Berdasarkan kunjungan Kompas, Selasa (17/7/2018), kawasan taman TPA Rawa Kucing sepi oleh kedatangan warga. Salah seorang petugas kebersihan taman, Firman (29), mengatakan, sebagian wilayah seperti di bukit rumput waktu itu jadi banyak sampah saat dikunjungi warga.
Sementara itu, beragam fasilitas, seperti kebun tanaman bonsai, lapangan sepak bola mini, rumah hijau, serta jalur untuk lari-lari ringan, masih terawat dan dapat digunakan. Secara umum, tidak ada masalah selain ada sedikit bau sampah yang kadang masih tercium dan penggunaan ampas kopi untuk menghilangkan bau tidak berdampak banyak.
Kepala Subbagian Tata Usaha TPA Rawa Kucing Marsan menyayangkan adanya pembatasan kunjungan tersebut. ”Bahkan, warga dari Kalideres saja turut datang ke sini. Rasanya sayang sekali bila pengunjung tidak difasilitasi,” ujar Marsan yang juga merupakan penggagas adanya taman di TPA Rawa Kucing.
Saat membeludak kunjungan seperti beberapa waktu lalu, Marsan mengatakan, memang terjadi sedikit masalah karena lapangan sepak bola dijadikan lahan parkir darurat.

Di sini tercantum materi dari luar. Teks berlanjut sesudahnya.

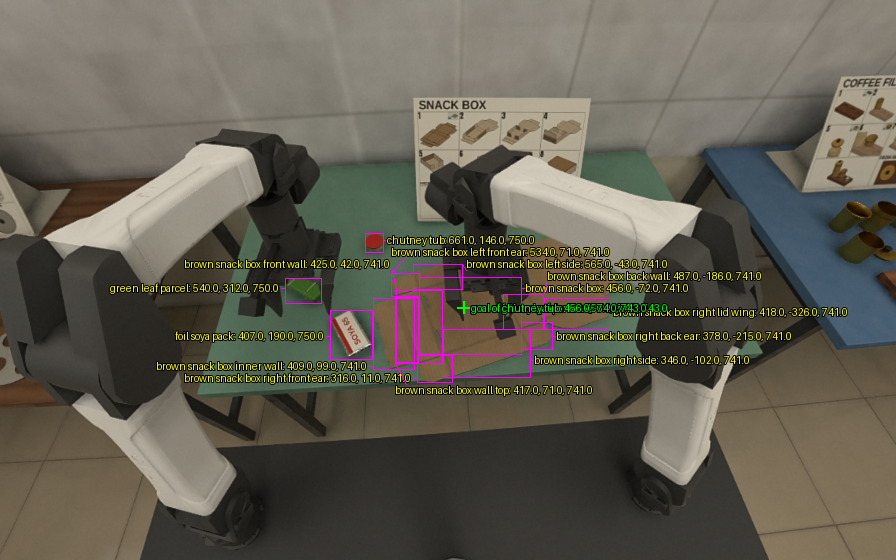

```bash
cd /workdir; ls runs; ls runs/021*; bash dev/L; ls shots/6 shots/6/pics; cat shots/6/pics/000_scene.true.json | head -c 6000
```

Selain itu, pengelolaan parkir setempat jadi perebutan sebagian kelompok karena dianggap menghasilkan uang.
”Hal seperti itu sebaiknya dapat dikomunikasikan bila memang masalahnya mengenai lahan parkir,” kata Marsan.
Berdasarkan pemberitaan Kompas, Jumat (8/6/2015), dari lahan seluas 35 hektar, terdapat 18,53 hektar yang dimanfaatkan sebagai zona pasif di TPA Rawa Kucing. Salah satu pemanfaatan lahan pasif tersebut adalah sebagai taman dan kawasan ruang terbuka.
Marsan mengatakan, beberapa wahana yang dikunjungi warga, seperti bukit rumput, merupakan garapan dirinya bersama petugas kebersihan dari warga setempat. Ia memanfaatkan sampah yang dikumpulkan hingga menggunung, kemudian dilapisi tanah dan ditanami tumbuhan hijau.
Terkait padatnya pengunjung, Kosasih mengatakan bahwa dirinya menghendaki taman sebaiknya dikunjungi 200-500 orang per hari agar terlihat teratur. ”Secara wilayah pun pihak satpam yang bertugas sehari hanya tiga orang. Jadi sangat sulit mengontrol keamanan dengan pengunjung ribuan,” kata Kosasih.
Pembatasan juga nantinya akan dilakukan melalui pemasangan papan penjelasan mengenai jam berkunjung. ”Pada hari libur, misalnya, mungkin dibuka mulai pukul 08.00 hingga pukul 16.00 dan dipasang dengan papan agar warga yang datang langsung tahu,” ujarnya.
Kosasih kemudian mengatakan kawasan tersebut juga sebagai tempat yang terbatas secara wilayah. Selain itu, di sekitar area tersebut juga terdapat gas metan yang mungkin riskan bagi kenyamanan pengunjung.
Kendati dibatasi, ia mengatakan bahwa tempat tersebut tetap terbuka bagi tujuan-tujuan edukasi. ”Untuk kunjungan dari sekolah-sekolah tidak akan ditutup. Tempat ini, kan, awalnya dimaksudkan untuk mengubah persepsi bahwa TPA bisa jadi kawasan yang hijau,” kata Kosasih. (E19)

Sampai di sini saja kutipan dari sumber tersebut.